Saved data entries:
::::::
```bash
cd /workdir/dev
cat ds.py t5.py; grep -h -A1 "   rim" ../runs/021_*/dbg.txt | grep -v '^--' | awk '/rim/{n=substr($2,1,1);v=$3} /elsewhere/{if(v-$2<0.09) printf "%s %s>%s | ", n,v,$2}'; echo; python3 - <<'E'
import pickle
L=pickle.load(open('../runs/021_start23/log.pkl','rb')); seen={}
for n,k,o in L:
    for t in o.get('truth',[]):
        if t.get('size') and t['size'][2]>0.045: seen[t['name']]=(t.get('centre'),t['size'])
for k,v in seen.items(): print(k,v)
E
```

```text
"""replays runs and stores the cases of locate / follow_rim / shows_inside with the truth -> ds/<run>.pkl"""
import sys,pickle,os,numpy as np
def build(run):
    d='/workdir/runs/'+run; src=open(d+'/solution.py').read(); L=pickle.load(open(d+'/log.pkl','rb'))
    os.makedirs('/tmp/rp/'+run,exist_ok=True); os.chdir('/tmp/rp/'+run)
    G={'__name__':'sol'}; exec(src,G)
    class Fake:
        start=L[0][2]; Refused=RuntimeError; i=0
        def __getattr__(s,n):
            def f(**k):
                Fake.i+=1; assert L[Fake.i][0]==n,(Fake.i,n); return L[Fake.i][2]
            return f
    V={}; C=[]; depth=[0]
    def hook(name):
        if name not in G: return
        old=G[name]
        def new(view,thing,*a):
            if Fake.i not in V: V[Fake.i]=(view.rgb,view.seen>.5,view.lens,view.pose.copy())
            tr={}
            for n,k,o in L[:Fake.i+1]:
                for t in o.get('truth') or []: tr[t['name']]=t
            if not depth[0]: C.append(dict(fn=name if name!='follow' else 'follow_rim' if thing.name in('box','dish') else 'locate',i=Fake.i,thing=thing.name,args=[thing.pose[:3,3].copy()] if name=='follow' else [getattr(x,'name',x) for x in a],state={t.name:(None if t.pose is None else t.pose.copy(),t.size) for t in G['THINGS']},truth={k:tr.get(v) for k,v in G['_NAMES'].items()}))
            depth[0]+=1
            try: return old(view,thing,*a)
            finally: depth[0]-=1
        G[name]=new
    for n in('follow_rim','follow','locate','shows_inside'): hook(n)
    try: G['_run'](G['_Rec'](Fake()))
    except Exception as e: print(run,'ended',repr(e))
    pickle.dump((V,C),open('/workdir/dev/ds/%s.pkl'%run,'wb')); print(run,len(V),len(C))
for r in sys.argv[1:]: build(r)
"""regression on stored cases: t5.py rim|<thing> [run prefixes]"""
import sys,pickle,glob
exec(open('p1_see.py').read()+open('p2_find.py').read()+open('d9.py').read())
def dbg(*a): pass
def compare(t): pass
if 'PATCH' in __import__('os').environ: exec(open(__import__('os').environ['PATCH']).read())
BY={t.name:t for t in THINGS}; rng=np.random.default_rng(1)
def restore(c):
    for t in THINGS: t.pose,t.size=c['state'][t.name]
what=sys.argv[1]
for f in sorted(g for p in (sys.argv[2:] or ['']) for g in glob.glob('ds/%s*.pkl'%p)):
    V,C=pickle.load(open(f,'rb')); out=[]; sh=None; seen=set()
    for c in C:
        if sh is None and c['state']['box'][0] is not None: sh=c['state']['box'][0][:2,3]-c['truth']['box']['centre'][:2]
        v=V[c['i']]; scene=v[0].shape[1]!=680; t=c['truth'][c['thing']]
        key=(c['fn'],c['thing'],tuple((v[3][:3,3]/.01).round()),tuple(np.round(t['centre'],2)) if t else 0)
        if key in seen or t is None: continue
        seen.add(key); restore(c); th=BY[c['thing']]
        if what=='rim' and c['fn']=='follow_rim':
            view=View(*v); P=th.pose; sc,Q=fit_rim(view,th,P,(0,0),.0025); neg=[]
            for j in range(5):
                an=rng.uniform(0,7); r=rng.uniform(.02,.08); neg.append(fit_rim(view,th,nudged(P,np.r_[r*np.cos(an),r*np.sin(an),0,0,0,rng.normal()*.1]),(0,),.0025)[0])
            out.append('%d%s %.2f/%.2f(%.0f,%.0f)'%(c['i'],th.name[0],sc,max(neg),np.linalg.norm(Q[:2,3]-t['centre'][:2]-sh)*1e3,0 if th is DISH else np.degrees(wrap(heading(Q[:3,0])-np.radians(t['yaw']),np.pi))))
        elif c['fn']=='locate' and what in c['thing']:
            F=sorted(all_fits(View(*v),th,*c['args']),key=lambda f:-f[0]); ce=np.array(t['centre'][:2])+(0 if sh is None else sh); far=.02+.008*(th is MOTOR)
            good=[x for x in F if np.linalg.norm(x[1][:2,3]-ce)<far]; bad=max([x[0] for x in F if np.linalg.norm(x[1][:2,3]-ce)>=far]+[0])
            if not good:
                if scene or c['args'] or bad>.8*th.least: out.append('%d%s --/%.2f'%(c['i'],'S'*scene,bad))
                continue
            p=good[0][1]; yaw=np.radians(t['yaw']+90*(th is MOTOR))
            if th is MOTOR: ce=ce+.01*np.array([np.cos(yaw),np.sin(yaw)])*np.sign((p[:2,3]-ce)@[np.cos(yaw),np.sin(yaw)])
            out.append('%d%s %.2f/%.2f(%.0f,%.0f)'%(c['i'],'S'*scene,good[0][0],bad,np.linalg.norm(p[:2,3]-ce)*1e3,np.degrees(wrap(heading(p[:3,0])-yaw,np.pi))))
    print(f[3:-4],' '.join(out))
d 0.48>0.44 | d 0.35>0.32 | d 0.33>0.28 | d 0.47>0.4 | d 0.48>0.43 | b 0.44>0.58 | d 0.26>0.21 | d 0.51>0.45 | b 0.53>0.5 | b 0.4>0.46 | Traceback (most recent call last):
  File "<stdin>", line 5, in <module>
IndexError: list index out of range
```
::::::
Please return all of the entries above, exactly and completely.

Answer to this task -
```bash
cd /workdir/dev
cat ds.py t5.py; grep -h -A1 "   rim" ../runs/021_*/dbg.txt | grep -v '^--' | awk '/rim/{n=substr($2,1,1);v=$3} /elsewhere/{if(v-$2<0.09) printf "%s %s>%s | ", n,v,$2}'; echo; python3 - <<'E'
import pickle
L=pickle.load(open('../runs/021_start23/log.pkl','rb')); seen={}
for n,k,o in L:
    for t in o.get('truth',[]):
        if t.get('size') and t['size'][2]>0.045: seen[t['name']]=(t.get('centre'),t['size'])
for k,v in seen.items(): print(k,v)
E
```

```text
"""replays runs and stores the cases of locate / follow_rim / shows_inside with the truth -> ds/<run>.pkl"""
import sys,pickle,os,numpy as np
def build(run):
    d='/workdir/runs/'+run; src=open(d+'/solution.py').read(); L=pickle.load(open(d+'/log.pkl','rb'))
    os.makedirs('/tmp/rp/'+run,exist_ok=True); os.chdir('/tmp/rp/'+run)
    G={'__name__':'sol'}; exec(src,G)
    class Fake:
        start=L[0][2]; Refused=RuntimeError; i=0
        def __getattr__(s,n):
            def f(**k):
                Fake.i+=1; assert L[Fake.i][0]==n,(Fake.i,n); return L[Fake.i][2]
            return f
    V={}; C=[]; depth=[0]
    def hook(name):
        if name not in G: return
        old=G[name]
        def new(view,thing,*a):
            if Fake.i not in V: V[Fake.i]=(view.rgb,view.seen>.5,view.lens,view.pose.copy())
            tr={}
            for n,k,o in L[:Fake.i+1]:
                for t in o.get('truth') or []: tr[t['name']]=t
            if not depth[0]: C.append(dict(fn=name if name!='follow' else 'follow_rim' if thing.name in('box','dish') else 'locate',i=Fake.i,thing=thing.name,args=[thing.pose[:3,3].copy()] if name=='follow' else [getattr(x,'name',x) for x in a],state={t.name:(None if t.pose is None else t.pose.copy(),t.size) for t in G['THINGS']},truth={k:tr.get(v) for k,v in G['_NAMES'].items()}))
            depth[0]+=1
            try: return old(view,thing,*a)
            finally: depth[0]-=1
        G[name]=new
    for n in('follow_rim','follow','locate','shows_inside'): hook(n)
    try: G['_run'](G['_Rec'](Fake()))
    except Exception as e: print(run,'ended',repr(e))
    pickle.dump((V,C),open('/workdir/dev/ds/%s.pkl'%run,'wb')); print(run,len(V),len(C))
for r in sys.argv[1:]: build(r)
"""regression on stored cases: t5.py rim|<thing> [run prefixes]"""
import sys,pickle,glob
exec(open('p1_see.py').read()+open('p2_find.py').read()+open('d9.py').read())
def dbg(*a): pass
def compare(t): pass
if 'PATCH' in __import__('os').environ: exec(open(__import__('os').environ['PATCH']).read())
BY={t.name:t for t in THINGS}; rng=np.random.default_rng(1)
def restore(c):
    for t in THINGS: t.pose,t.size=c['state'][t.name]
what=sys.argv[1]
for f in sorted(g for p in (sys.argv[2:] or ['']) for g in glob.glob('ds/%s*.pkl'%p)):
    V,C=pickle.load(open(f,'rb')); out=[]; sh=None; seen=set()
    for c in C:
        if sh is None and c['state']['box'][0] is not None: sh=c['state']['box'][0][:2,3]-c['truth']['box']['centre'][:2]
        v=V[c['i']]; scene=v[0].shape[1]!=680; t=c['truth'][c['thing']]
        key=(c['fn'],c['thing'],tuple((v[3][:3,3]/.01).round()),tuple(np.round(t['centre'],2)) if t else 0)
        if key in seen or t is None: continue
        seen.add(key); restore(c); th=BY[c['thing']]
        if what=='rim' and c['fn']=='follow_rim':
            view=View(*v); P=th.pose; sc,Q=fit_rim(view,th,P,(0,0),.0025); neg=[]
            for j in range(5):
                an=rng.uniform(0,7); r=rng.uniform(.02,.08); neg.append(fit_rim(view,th,nudged(P,np.r_[r*np.cos(an),r*np.sin(an),0,0,0,rng.normal()*.1]),(0,),.0025)[0])
            out.append('%d%s %.2f/%.2f(%.0f,%.0f)'%(c['i'],th.name[0],sc,max(neg),np.linalg.norm(Q[:2,3]-t['centre'][:2]-sh)*1e3,0 if th is DISH else np.degrees(wrap(heading(Q[:3,0])-np.radians(t['yaw']),np.pi))))
        elif c['fn']=='locate' and what in c['thing']:
            F=sorted(all_fits(View(*v),th,*c['args']),key=lambda f:-f[0]); ce=np.array(t['centre'][:2])+(0 if sh is None else sh); far=.02+.008*(th is MOTOR)
            good=[x for x in F if np.linalg.norm(x[1][:2,3]-ce)<far]; bad=max([x[0] for x in F if np.linalg.norm(x[1][:2,3]-ce)>=far]+[0])
            if not good:
                if scene or c['args'] or bad>.8*th.least: out.append('%d%s --/%.2f'%(c['i'],'S'*scene,bad))
                continue
            p=good[0][1]; yaw=np.radians(t['yaw']+90*(th is MOTOR))
            if th is MOTOR: ce=ce+.01*np.array([np.cos(yaw),np.sin(yaw)])*np.sign((p[:2,3]-ce)@[np.cos(yaw),np.sin(yaw)])
            out.append('%d%s %.2f/%.2f(%.0f,%.0f)'%(c['i'],'S'*scene,good[0][0],bad,np.linalg.norm(p[:2,3]-ce)*1e3,np.degrees(wrap(heading(p[:3,0])-yaw,np.pi))))
    print(f[3:-4],' '.join(out))
d 0.48>0.44 | d 0.35>0.32 | d 0.33>0.28 | d 0.47>0.4 | d 0.48>0.43 | b 0.44>0.58 | d 0.26>0.21 | d 0.51>0.45 | b 0.53>0.5 | b 0.4>0.46 | Traceback (most recent call last):
  File "<stdin>", line 5, in <module>
IndexError: list index out of range
```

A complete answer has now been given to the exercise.